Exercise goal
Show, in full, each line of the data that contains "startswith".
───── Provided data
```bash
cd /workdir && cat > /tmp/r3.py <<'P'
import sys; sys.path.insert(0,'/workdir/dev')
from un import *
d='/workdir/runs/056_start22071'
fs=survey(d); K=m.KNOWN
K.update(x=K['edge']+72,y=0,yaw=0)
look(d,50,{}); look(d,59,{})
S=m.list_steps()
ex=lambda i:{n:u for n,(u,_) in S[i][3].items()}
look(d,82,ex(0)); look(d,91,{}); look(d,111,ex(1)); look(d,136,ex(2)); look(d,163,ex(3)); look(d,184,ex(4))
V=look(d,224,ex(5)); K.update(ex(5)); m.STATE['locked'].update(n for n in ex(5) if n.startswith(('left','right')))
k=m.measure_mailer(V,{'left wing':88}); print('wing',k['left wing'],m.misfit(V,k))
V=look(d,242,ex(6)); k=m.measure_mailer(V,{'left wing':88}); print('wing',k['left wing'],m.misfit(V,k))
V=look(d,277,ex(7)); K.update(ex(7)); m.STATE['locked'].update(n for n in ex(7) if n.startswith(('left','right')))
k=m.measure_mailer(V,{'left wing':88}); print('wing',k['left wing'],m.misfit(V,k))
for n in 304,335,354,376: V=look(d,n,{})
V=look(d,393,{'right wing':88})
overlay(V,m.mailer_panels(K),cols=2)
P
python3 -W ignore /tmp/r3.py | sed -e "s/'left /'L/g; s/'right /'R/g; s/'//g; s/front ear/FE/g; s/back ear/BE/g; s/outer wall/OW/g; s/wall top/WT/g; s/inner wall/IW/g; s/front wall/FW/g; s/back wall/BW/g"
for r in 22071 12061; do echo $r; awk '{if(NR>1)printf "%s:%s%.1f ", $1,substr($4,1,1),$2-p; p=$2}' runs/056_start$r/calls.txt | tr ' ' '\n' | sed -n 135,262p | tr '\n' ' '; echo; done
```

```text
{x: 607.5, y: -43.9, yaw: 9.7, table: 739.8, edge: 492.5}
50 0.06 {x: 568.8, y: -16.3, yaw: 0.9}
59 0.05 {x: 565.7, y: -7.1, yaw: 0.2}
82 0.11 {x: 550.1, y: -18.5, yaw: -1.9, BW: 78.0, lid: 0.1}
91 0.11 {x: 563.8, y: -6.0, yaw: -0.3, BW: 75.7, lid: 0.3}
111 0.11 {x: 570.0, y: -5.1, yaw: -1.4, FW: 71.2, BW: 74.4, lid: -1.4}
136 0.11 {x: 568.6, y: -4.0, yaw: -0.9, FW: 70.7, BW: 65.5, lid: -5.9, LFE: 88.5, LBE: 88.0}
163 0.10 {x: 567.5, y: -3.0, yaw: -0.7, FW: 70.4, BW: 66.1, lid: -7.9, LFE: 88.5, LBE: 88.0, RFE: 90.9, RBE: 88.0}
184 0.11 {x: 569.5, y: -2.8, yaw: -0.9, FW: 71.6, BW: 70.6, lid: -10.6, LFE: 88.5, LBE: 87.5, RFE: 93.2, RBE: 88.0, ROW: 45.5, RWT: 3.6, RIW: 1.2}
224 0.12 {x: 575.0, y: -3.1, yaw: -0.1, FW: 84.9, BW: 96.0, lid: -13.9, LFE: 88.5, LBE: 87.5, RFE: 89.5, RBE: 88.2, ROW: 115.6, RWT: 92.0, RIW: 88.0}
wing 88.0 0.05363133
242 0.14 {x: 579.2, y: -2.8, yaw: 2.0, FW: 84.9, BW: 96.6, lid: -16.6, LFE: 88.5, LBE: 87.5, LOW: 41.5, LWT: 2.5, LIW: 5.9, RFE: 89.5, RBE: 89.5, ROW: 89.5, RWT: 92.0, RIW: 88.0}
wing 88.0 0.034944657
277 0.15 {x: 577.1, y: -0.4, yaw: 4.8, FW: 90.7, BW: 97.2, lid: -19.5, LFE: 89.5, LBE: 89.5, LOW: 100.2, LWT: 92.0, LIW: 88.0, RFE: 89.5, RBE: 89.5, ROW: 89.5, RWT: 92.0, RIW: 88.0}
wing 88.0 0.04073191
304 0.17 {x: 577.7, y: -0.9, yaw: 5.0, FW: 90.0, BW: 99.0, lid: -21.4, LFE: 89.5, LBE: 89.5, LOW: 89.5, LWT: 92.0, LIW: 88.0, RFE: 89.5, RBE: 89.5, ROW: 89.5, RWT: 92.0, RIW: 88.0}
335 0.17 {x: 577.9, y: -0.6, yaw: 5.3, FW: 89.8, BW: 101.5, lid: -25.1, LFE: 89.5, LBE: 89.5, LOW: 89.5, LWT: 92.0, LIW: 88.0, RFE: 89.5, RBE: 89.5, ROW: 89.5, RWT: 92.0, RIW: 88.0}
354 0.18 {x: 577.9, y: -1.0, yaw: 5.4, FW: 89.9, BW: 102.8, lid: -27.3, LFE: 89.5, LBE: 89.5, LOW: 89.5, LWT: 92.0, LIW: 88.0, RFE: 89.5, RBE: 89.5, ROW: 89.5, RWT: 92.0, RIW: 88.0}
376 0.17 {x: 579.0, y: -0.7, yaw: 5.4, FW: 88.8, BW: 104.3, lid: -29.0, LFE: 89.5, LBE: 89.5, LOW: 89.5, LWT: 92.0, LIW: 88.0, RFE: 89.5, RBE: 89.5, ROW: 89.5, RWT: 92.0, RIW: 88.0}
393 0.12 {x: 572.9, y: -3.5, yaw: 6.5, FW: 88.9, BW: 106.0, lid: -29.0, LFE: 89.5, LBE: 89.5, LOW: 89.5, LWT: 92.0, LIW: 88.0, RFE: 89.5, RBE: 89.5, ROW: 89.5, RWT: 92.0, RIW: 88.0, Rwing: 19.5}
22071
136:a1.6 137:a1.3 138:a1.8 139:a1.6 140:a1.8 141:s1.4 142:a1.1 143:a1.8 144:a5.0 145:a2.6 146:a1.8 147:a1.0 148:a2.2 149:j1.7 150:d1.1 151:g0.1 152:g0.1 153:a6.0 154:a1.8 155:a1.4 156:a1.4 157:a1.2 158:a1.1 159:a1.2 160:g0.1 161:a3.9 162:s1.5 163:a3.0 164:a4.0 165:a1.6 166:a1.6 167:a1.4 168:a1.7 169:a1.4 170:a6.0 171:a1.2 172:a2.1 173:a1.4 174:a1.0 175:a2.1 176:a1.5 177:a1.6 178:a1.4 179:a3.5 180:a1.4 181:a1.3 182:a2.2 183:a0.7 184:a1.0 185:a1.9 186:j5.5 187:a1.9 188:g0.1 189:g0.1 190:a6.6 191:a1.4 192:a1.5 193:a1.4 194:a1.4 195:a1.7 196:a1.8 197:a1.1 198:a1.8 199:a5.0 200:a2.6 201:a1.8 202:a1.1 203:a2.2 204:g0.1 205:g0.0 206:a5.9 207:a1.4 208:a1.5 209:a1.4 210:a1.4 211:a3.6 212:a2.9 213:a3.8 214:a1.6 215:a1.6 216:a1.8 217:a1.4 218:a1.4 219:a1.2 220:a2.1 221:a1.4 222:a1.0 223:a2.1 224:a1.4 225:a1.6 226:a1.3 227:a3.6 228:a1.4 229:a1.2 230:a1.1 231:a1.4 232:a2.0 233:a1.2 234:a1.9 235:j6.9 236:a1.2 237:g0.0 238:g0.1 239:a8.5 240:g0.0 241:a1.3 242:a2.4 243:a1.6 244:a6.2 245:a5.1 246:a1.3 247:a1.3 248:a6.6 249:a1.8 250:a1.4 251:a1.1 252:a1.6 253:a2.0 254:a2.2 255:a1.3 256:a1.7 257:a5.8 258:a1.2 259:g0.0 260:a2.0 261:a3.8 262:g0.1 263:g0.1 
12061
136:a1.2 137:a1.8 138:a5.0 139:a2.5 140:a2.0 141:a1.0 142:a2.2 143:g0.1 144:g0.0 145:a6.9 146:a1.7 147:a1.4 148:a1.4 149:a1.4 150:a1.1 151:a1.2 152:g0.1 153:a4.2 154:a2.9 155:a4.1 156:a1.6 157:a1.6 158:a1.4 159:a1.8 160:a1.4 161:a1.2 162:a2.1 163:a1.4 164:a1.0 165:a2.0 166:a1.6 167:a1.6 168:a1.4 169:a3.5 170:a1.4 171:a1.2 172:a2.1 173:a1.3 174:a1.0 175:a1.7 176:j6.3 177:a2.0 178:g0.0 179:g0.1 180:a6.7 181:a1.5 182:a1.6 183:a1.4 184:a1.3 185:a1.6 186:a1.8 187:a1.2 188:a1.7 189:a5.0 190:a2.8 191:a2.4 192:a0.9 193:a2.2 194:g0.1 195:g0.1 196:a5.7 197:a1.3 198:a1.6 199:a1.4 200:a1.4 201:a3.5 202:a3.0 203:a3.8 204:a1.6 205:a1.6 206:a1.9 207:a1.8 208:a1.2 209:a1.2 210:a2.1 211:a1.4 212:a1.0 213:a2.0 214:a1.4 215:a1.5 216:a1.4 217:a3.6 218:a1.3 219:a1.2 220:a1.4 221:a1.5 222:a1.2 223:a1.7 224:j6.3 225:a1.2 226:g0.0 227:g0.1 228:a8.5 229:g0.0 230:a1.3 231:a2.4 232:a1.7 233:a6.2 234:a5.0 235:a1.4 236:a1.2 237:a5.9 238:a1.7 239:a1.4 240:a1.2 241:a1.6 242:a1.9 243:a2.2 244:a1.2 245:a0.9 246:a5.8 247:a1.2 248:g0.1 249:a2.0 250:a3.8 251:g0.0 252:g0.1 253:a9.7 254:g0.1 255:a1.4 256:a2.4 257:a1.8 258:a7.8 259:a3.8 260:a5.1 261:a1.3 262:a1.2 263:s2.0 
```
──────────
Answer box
V=look(d,224,ex(5)); K.update(ex(5)); m.STATE['locked'].update(n for n in ex(5) if n.startswith(('left','right')))
V=look(d,277,ex(7)); K.update(ex(7)); m.STATE['locked'].update(n for n in ex(7) if n.startswith(('left','right')))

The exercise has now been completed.